Pfarrer Theodor Böhmerle (1870- 1927)

Quelle: eine private Abschrift, Verlag unbekannt

Inhaltsverzeichnis


Er redete zu ihnen durch Gleichnisse - Mt 13:3
- siehe unten
Evangelium Lukas - Lk 15
Vom Weinberg - Mt 21:33-46; Mk 12:11-12; Lk 20:9-19
Die königliche Hochzeit - Mt 22:1-14; Lk 14:16-24
Von den anvertrauten Pfunden - Mt 25:14-30
Vom jüngsten Gericht - Mt 25:31-46
Verwerfung und Wieder-Annahme des jüdischen Volkes - Lk 18:11-18
Der ungerechte Haushalter - Lk 16:1-13
Gleichnisse in Matthäus - Mt 13
Das Gleichnis von den Jungfrauen - Mt 25
Der reiche Mann und Lazarus - Lk 16:19-31


Einleitung

Und er redete vieles zu ihnen durch Gleichnisse

Mt 13:3

Das war eine große und entscheidende Stunde, als der Heiland anfing, zu ihnen durch Gleichnisse zu reden. Mit den Gleichnissen fängt eigentlich das Gericht über die Juden und Jerusalem an. Mit ihnen leitet sich die gewaltige Schwenkung ein, die im Gericht über das jüdische Volk besteht und mit welcher die große Lücke in der Heraufführung des Königreichs Christi ihren Anfang nimmt. Wer die Gleichnisse des Heilsands im eigentlichen Sinn richtig verstehen will, der muss die ganze Arbeit des Heilands richtig verstehen. In dieser Hinsicht ist im Laufe der Jahrhunderte unter dem Einfluss der Massenkirchen eine ganz verkehrte und verdrehte Auffassung entstanden. Diese kommt in kurzen Worten dadurch zum Ausdruck, dass man jetzt von Christen und Heiden redet und unter den letzteren auch noch die Juden marschieren lässt und dass man den Christen die sogenannte Aufgabe gibt, die Heiden und Juden zu missionieren. Das ist ein völlig unbiblischer Standpunkt.

Juden und Nationen

Die Bibel kennt nur Juden und Nationen. Die Nationen sind in der Schrift stets eine kompakte und zusammengeschlossene Masse, und dieser stehen die Juden gegenüber. Aus diesen Juden und Nationen wird jetzt eine Gemeinde des Geistes und des Glaubens herausgeholt, welche zwar schon lange einen vorläufigen Gang hatte, nun aber nach der Erhöhung des Herrn und nach der Verwerfung der Juden und nach der Dahingabe der Nationen in den erneuerten Gerichtslauf zu ihrer Fülle heraus- und durchgebildet wird. Dass eine Anzahl der Nationen das Christentum zur Volksreligion bekommen hat, dient nicht so sehr zu ihrer Christlichmachung als vielmehr zu ihrer Ausreifung für das Antichristentum unter Führung des Judentums. Auf diesem Boden außerhalb der Gemeine bleiben immer Juden und Nationen. Dies ist im Gerichtslauf so und wird im Gnadenlauf so sein.

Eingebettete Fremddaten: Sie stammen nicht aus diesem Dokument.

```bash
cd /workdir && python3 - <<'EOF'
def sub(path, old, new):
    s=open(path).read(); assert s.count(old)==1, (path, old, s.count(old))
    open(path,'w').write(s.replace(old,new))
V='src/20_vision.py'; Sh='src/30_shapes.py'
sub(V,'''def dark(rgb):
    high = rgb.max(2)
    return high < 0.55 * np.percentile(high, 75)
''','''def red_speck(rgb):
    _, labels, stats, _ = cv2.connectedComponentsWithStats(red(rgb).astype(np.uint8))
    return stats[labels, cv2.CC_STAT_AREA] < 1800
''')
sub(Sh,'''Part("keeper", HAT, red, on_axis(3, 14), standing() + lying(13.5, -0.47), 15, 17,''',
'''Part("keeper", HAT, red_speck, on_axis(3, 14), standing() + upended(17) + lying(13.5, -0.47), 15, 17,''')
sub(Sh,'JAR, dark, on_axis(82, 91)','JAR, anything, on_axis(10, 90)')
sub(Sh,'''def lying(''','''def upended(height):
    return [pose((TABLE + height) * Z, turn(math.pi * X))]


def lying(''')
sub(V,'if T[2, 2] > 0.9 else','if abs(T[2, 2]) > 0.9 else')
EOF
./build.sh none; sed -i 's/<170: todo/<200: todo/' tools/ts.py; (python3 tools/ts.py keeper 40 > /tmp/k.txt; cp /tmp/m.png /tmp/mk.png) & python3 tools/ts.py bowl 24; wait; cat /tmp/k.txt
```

Die Gemeine der Gläubigen ist während ihres Laufes eine Sache für sich. Hier holt sich Gott seine vorerwählten Söhne aus Juden und Nationen und füllt in sie die Herrlichkeit des Eingeborenen. Das ist das Leibesgeheimnis, das sich jetzt ausgestaltet. Dieser Leib Christi ist eine Auswahl. Das Heil aller Nationen hängt und bleibt nach der ganzen Prophetie hängen an den Juden. Durch sie als Heilsträger wird das Königreich Christi aufgerichtet. Dieses hat seine Zentrale in Zion - und wird erscheinen nach der antichristlichen Zeit und nach der Erscheinung Christi mit seinen Heiligen. Wir müssen also scharf unterscheiden: die Gemeine, in welche die ganze Sohnesfülle eingeht und sich in ihr offenbart als im Leibe des Sohnes - und das Königreich, in welchem zuerst die Juden, dann die Nationen untertan gemacht werden, dem erschienenen Herrn und seinen verherrlichten Gliedern. Die verklärte Söhnegemeine ist die Herrschergemeine. Juden und Nationen sind zu dieser Zeit in bekehrten Untertanen unter Führung des bekehrten Israel von Zion aus.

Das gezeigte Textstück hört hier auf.